Our studied loci indicated a high degree of polymorphism (PIC > 0.5), and can be successfully used to study the population genetic structures of A. spiniferus and other closely related whitefly species. The 10 loci still deviated from HardyWeinberg equilibrium when another 48 female whiteflies were tested, although we avoided the influence factor of reproduction (Table 2), which was consistent with the findings of Kobmoo et al. (2009), who found that 4 out of 10 loci in Ceratosolen fusciceps Mayr (Hymenoptera: Agaonidae) deviated from the Hardy-Weinberg equilibrium (HWE), and the global test of deviation from the HWE equilibrium was significant (P < 0.01) even when only females were tested. This deviation occurred because the involved individuals were indeed inbreeding. It is important to note that the HWE test is a low power statistical test to identify genotyping errors (Leal 2005). Thus, the reasons for deviating from the HWE by A. spiniferus may be due to other factors such as mutation, natural selection, small population size (genetic drift and population bottle necks) or presence of population substructures including Wahlund's effect ( http://www.dorak.info/genetics/popgen.html). Specifically, Martins et al. (2012) reported that 11 of the 15 microsatellite loci in Planococcus citri (Hemiptera: Pseudococcidae) significantly deviated from the HWE, probably due to data structuring, since individuals from 2 significantly distant geographic areas were used. Probably this is a potential factor affecting the HWE for A. spiniferus, since we used 48 females from Jiangsu (N 32.41° E 119.42°) and Sichuan (N 30.57° E 104.07°) provinces for testing. Moreover, small population size results in random sampling errors as well as unpredictable genotype frequencies; and in small populations, departure from expected genotype frequencies occurs more easily. Probably this is another factor because we used 60 samples from 6 provinces (10 from each location) in the beginning. Furthermore, as mentioned above, a very high mutation rate in the population (typical mutation rates are < 10–4 per generation) and selection of one or a combination of genotypes (Ineichen & Batschelet 1975) also could violate the HWE. Clearly, further population genetic structure studies are urgently needed to assess these hypotheses.

Table 1.

Characteristics of polymorphic microsatellite loci of Aleurocanthus Spiniferus from 60 individuals collected from tea plants in 6 Provinces (Shandong, Jiangsu, Zhejiang, Hunan, Guizhou, and Yunnan) in China.

Table 2.

Characteristics of polymorphic micresatellite loci for Aleurocanthus spiniferus from 48 female individuals from tea plant s in Jiangsu and Sichuan provinces.

Table 3.

Results of cross-species amplification tests involving DNA samples from 10 individuals of each of 5 closely related whitefly species.

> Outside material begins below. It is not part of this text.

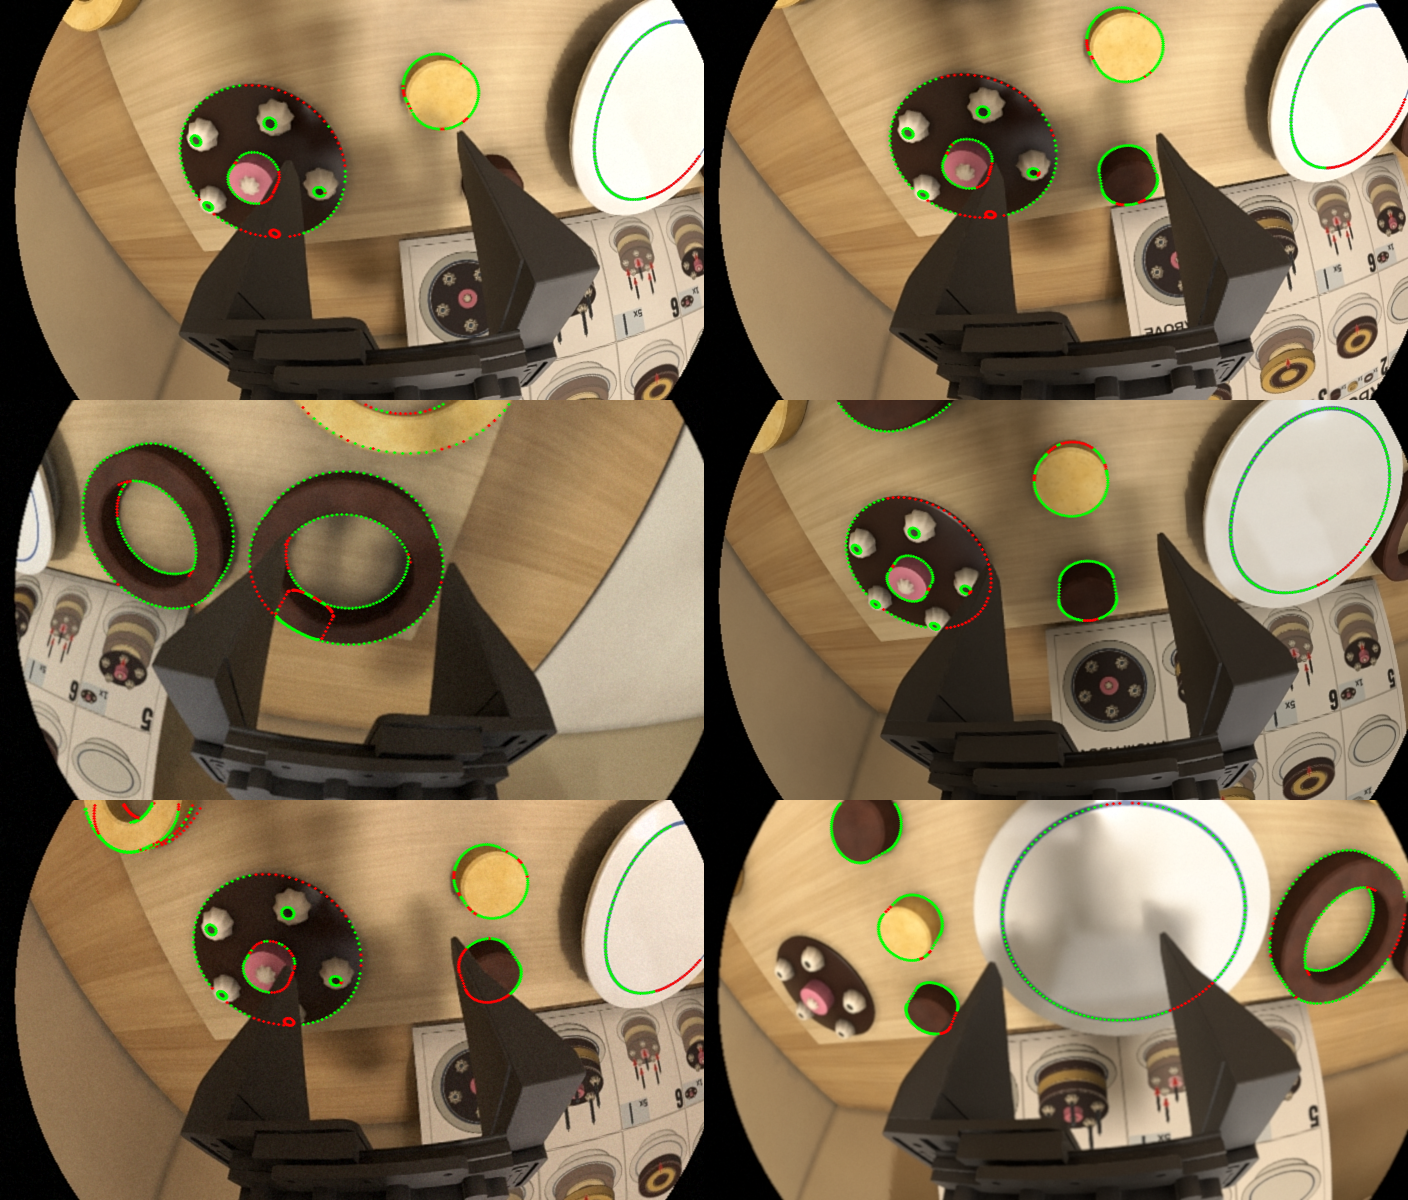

Our results may also provide new insights about the reproductive mechanism of A. spiniferus. Since few individuals engaged in arrhenotokous reproduction, the reproductive strategies of this insect may not significantly affect HardyWeinberg equilibrium of the loci studied.

Microsatellites are particularly reliable for studying recent biological invasions (Zygouridis et al. 2009) and are a powerful means to detect the origin and invasion route of exotic insect species (Fonseca et al. 2010). Our cross-species amplification results indicated that the 10 microsatellite polymorphic loci may possess high versatility, and can be used to study gene flow, genetic diversity and population genetic structure of related whitefly species. Meanwhile, this information will facilitate the selection of molecular markers for B. tabaci, a controversial invasive species worldwide. Overall, these microsatellite markers show suitable resolution to meet our needs in subsequent studies and to give us insights into the genetic variability, gene flow and the mating system of whitefly species.